Under Ann. 2012-44, a “qualified employer plan” will not be treated as failing to satisfy any requirement under the Code or regs merely because the plan makes a loan or a hardship distribution for a need arising from Hurricane Sandy, to an employee or former employee whose principal residence or place of employment on Oct. 26, 2012 was located in one of the counties or Tribal Nations that have been identified as covered disaster areas.

Plan administrators may rely on representations from the employee or former employee as to the need for and amount of a hardship distribution, unless the plan administrator has actual knowledge to the contrary, and the distribution will be treated as a hardship distribution for all purposes under the Code and regs.

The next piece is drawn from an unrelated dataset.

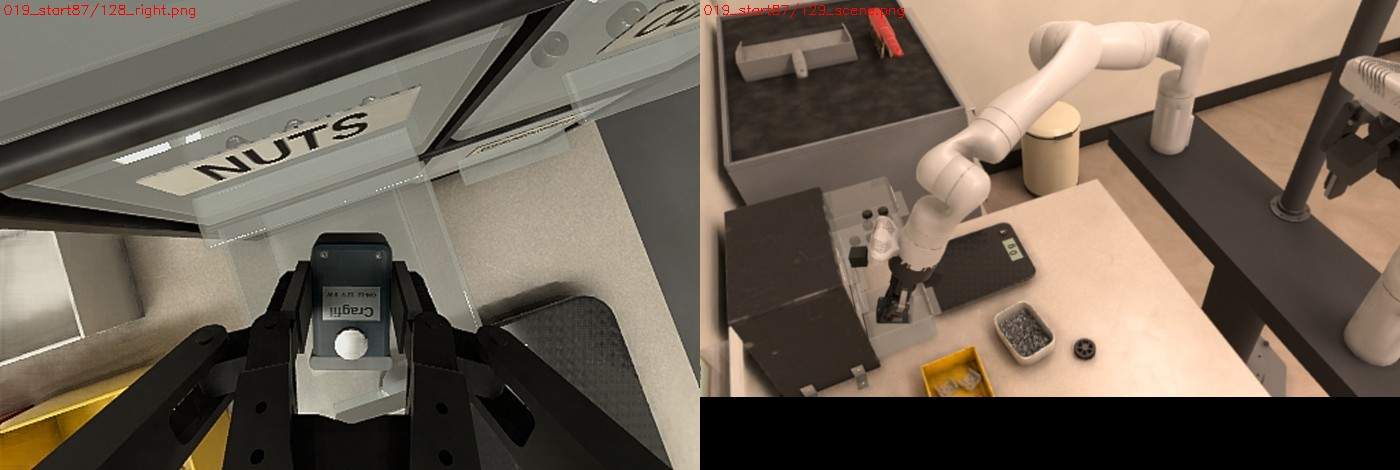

The amount available for a hardship distribution is limited to the maximum amount that would be permitted to be available for a hardship distribution under the plan under the Code and regs. However, the relief provided by Ann. 2012-44 applies to any hardship of the employee, not just the types enumerated in the regs, and no post-distribution contribution restrictions are required.

To qualify for the relief under this announcement, a hardship distribution must be made on account of a hardship resulting from Hurricane Sandy and be made on or after Oct. 26, 2012, and no later than Feb. 1, 2013.

In addition, a retirement plan will not be treated as failing to follow procedural requirements for plan loans (in the case of retirement plans other than IRAs) or distributions (in the case of all retirement plans, including IRAs) imposed by the terms of the plan merely because those requirements are disregarded for any period beginning on or after Oct. 26, 2012, and continuing through Feb. 1, 2013, with respect to distributions to individuals described above, provided the plan administrator (or financial institution in the case of distributions from IRAs) makes a good-faith diligent effort under the circumstances to comply with those requirements. However, as soon as practicable, the plan administrator must make a reasonable attempt to assemble any forgone documentation.